Sucking on my bottom lip, I pause. Rubbing my chin, putting the pieces together like a complicated jigsaw. “Not many people know we’ve aligned. The wedding was in the papers, but we haven’t exactly made a big deal of being allies.” I’ve spent the time breaking in my new wife, breaking in this marriage that at one point seemed stupid. Now, it’s all I want.

“Bruno and the small crews aren’t idiots, Lex. They’re watching us. They know about the wedding. Maybe someone is trying to shake it up?”

It’s a decent thought. It’d give me more direction of why our product is being taken not just how or when. I need a name and I need it now if I’m ever to keep the alliance alive.

Because I’m not giving Sloane back. Contract or not.

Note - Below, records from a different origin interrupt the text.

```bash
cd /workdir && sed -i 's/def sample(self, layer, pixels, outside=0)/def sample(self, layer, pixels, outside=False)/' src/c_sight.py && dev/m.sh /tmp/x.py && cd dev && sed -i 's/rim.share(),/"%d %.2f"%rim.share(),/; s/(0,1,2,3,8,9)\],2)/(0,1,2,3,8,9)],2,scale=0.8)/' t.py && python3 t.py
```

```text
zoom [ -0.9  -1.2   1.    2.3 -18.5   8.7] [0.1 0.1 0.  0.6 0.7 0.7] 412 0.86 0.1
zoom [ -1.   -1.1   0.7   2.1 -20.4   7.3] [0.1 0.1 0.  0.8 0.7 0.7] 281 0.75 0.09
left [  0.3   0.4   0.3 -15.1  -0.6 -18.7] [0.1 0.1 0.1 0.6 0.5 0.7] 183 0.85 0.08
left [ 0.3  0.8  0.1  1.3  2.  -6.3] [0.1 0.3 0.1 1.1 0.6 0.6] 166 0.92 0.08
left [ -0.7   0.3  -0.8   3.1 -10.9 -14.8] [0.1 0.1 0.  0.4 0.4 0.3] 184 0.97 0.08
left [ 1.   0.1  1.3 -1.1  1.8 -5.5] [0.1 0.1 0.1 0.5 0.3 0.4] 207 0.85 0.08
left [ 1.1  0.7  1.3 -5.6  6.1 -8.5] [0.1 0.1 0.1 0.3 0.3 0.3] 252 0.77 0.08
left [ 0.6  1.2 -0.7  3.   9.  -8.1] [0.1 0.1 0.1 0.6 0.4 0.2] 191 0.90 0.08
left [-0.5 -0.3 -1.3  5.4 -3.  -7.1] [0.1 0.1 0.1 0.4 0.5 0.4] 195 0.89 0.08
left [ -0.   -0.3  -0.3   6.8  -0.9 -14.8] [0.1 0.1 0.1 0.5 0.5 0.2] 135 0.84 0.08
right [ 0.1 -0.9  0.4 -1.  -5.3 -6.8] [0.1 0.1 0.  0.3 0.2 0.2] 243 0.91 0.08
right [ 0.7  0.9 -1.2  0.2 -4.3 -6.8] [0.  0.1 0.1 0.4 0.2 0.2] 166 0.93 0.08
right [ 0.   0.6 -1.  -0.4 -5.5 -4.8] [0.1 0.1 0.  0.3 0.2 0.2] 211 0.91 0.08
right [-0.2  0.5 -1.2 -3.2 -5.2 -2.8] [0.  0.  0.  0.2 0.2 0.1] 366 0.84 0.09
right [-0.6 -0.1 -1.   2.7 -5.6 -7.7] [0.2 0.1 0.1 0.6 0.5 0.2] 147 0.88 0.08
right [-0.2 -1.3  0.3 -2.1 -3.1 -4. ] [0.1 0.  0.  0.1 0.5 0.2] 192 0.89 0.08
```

“Someone isn’t happy with the alliance,” I surmise, dropping back into my chair. Nico smirks like he’s been waiting for me to make the connection. “It was hasty, put together on the cusp of Ferguson’s death. I’m not even sure the Board knew about the arrangement.” It would explain the shouts I heard when I showed up to the after party. Nico remains silent, because even now, he’s not telling me the full details. “Someone knows how to hurt us where we’re weakest.”

The cane stomps into the ground once. “That’s my boy,” he praises. “We are not a weak family, but the alliance is young. It can be broken with only a few things. What are they?”

“Take out what’s covered in the contract—docks, imports, costs. It’ll scare Ace away. It fucks with our entire family and alienates us from O’Brien.”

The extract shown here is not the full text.